Stoic Thoughts on Virtue

Folks who knew me back in the day might have a problem picturing me trying to be virtuous, but Stoic philosophy teaches that the only thing with real value is what they call “virtue” or excellence of character. Oh, I’m still a long, long way from excellence of character.

The core virtues of Stoicism are mastery of our desires, mastery over our fears, kindness and fairness in our relationships, and wisdom in our moral and practical choices. Virtue, in Stoic terms, refers to fulfilling the potential within ourselves to perfect our own nature to be good. It includes not only living in our own skins in accord with our own nature as rational human beings but also concordant with the rest of mankind and Nature. I feel like I do okay without a lot of creature comforts, but I have a lot of work to do learning to deal with difficult people with good grace, patience, and equanimity.

Much of my impatience with schools of philosophy has less to do with their practices than with their pedagogy. Whether it was my little philosophical hodgepodge or my version of zen practice or my take on Stoic philosophy I’ve had a pretty consistent goal throughout. At the beginning of each day, I remind myself to try to do better. I feel that although that is neither specific nor easily measurable, it is achievable, relevant, and time-bound Things seem to get more complicated and further into the weeds when one tries to conform to a particular discipline.
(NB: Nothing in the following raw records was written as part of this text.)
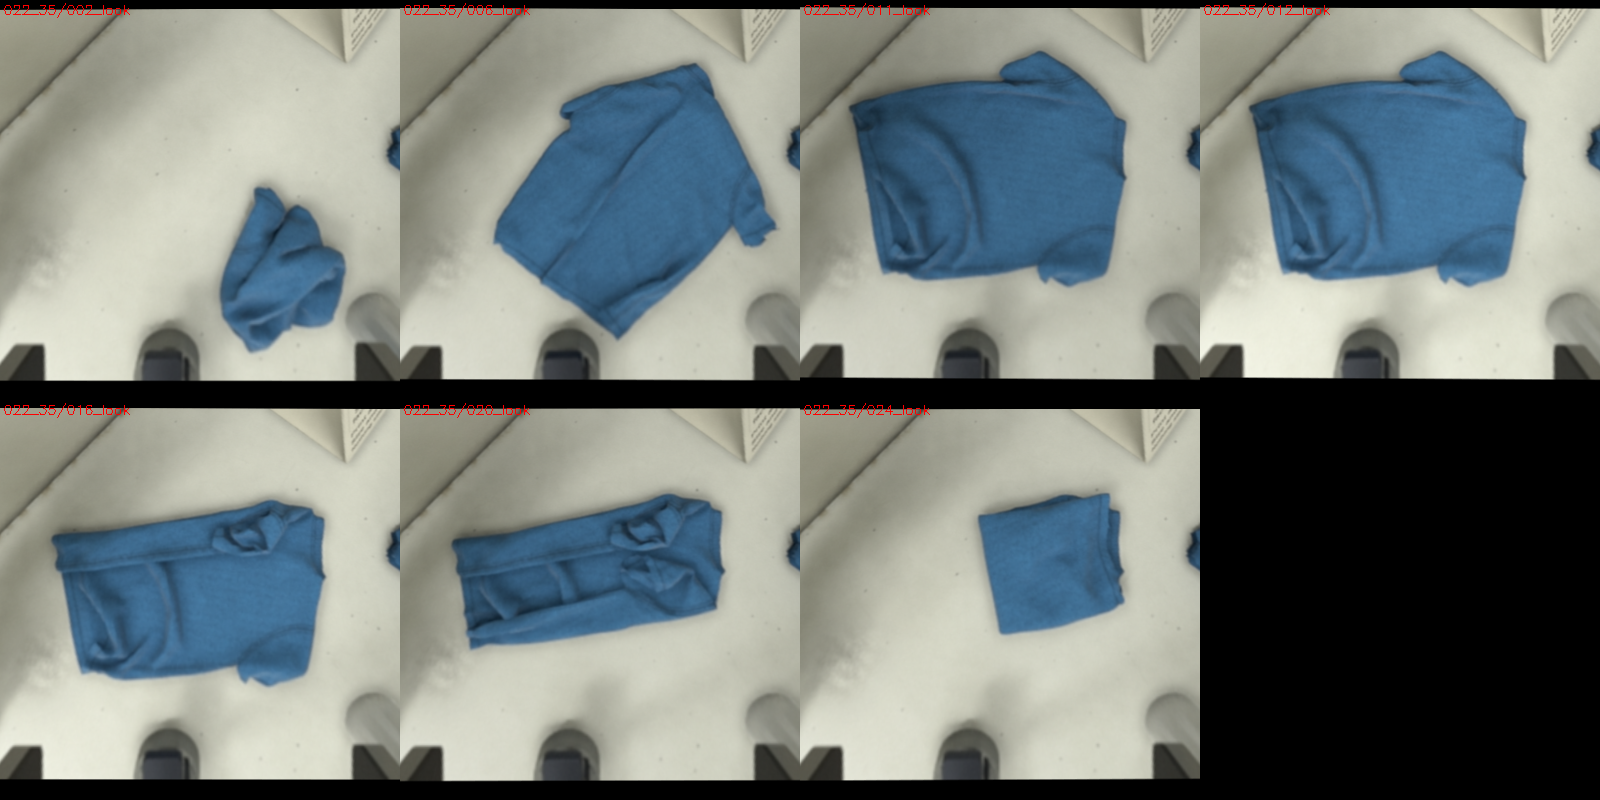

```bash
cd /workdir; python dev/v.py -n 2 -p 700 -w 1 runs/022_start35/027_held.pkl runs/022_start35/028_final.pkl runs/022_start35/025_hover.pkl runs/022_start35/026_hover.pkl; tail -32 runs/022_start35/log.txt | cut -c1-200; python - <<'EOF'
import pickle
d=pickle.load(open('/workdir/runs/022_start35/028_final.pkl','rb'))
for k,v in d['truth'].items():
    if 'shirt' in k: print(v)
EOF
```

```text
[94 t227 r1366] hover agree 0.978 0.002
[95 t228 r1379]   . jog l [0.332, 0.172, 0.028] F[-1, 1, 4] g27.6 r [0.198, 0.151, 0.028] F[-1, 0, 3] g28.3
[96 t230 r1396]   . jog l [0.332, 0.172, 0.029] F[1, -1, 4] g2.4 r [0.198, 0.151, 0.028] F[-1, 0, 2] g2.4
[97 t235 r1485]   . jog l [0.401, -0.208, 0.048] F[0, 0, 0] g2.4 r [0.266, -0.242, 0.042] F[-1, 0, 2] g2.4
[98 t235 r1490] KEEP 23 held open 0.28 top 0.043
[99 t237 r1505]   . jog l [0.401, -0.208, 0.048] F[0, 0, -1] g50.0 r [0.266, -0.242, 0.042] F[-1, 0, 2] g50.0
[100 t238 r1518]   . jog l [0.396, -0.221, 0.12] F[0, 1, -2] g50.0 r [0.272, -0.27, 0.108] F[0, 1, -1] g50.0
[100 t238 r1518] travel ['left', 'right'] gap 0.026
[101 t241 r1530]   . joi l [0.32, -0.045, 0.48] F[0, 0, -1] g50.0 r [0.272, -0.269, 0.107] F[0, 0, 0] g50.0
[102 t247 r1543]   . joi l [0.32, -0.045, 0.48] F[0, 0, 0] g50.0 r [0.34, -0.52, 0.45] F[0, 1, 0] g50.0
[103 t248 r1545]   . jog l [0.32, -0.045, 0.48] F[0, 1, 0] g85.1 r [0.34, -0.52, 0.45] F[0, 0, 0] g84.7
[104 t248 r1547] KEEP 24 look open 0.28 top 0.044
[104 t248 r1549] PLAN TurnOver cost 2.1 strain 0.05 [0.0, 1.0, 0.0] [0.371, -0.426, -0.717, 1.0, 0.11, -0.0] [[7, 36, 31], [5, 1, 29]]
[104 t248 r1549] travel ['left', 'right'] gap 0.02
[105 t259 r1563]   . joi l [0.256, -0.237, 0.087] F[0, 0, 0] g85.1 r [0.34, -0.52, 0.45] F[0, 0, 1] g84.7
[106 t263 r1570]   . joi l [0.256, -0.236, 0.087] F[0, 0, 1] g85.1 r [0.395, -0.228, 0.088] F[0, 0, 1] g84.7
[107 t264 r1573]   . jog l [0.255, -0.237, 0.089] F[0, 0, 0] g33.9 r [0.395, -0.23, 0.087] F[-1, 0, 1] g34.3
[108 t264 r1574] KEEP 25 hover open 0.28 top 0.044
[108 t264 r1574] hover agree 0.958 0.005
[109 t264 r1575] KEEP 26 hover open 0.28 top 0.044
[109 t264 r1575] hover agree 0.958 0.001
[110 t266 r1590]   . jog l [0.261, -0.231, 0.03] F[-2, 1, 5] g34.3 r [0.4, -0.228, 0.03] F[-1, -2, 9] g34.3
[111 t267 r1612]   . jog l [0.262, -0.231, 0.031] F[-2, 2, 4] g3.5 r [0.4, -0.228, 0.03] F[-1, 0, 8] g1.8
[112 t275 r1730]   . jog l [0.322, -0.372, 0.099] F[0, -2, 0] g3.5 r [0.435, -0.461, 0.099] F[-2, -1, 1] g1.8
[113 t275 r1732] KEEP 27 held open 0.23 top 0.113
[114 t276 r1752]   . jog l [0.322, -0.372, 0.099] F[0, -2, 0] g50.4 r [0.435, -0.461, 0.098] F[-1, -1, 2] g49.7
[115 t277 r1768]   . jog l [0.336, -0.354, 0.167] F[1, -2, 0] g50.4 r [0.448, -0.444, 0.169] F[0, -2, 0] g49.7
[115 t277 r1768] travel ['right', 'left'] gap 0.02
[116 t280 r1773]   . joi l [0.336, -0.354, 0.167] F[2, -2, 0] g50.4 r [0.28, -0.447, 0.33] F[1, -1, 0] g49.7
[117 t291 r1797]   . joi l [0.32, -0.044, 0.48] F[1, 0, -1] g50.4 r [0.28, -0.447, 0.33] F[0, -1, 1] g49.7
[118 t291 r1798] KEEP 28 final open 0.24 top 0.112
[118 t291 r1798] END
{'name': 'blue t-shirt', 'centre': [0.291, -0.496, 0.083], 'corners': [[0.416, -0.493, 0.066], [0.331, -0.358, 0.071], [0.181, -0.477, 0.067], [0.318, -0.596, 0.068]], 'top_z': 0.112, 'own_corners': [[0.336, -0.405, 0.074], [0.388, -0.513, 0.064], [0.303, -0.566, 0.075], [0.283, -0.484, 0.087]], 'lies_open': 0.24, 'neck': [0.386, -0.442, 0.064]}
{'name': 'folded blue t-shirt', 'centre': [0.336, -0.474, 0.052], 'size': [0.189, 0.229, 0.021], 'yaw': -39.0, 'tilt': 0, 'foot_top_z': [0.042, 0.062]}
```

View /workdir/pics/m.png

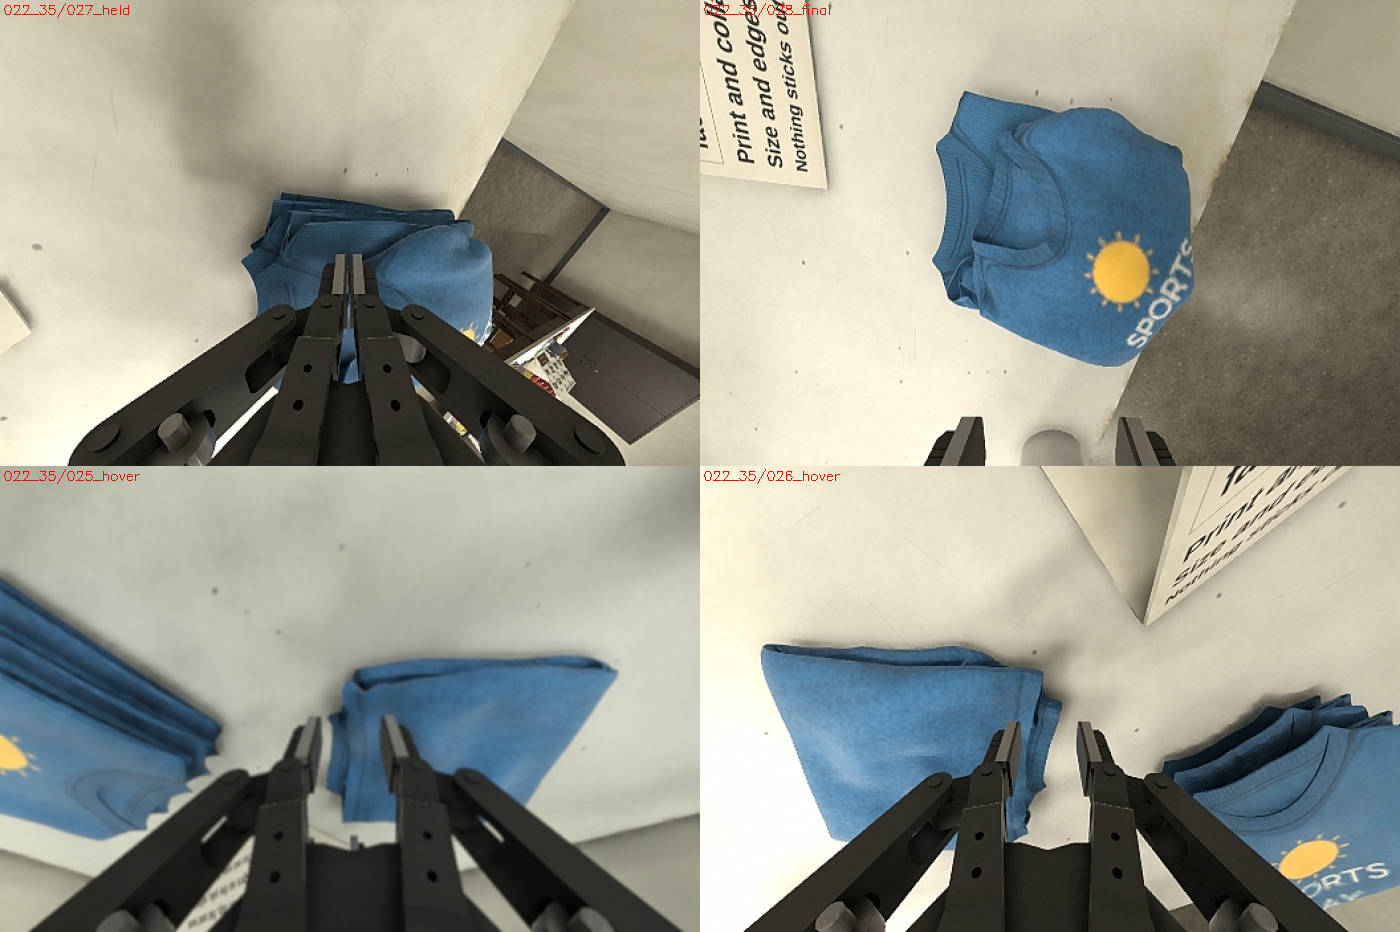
It is now Thursday of Stoic Week and the philosophy majors, graduate students, and Ph.D.s are deep into their seminars back in New York. The discussion boards are filling with whether it as Zeno of Citium or Chrysippus who said something back around 300 BCE and what they meant by it. I’m not the sharpest tool in the shed anyway just trying to get through to whatever’s on the other side as best I can, and when we get into these academic discussions of minutiae my eyes tend to glaze over.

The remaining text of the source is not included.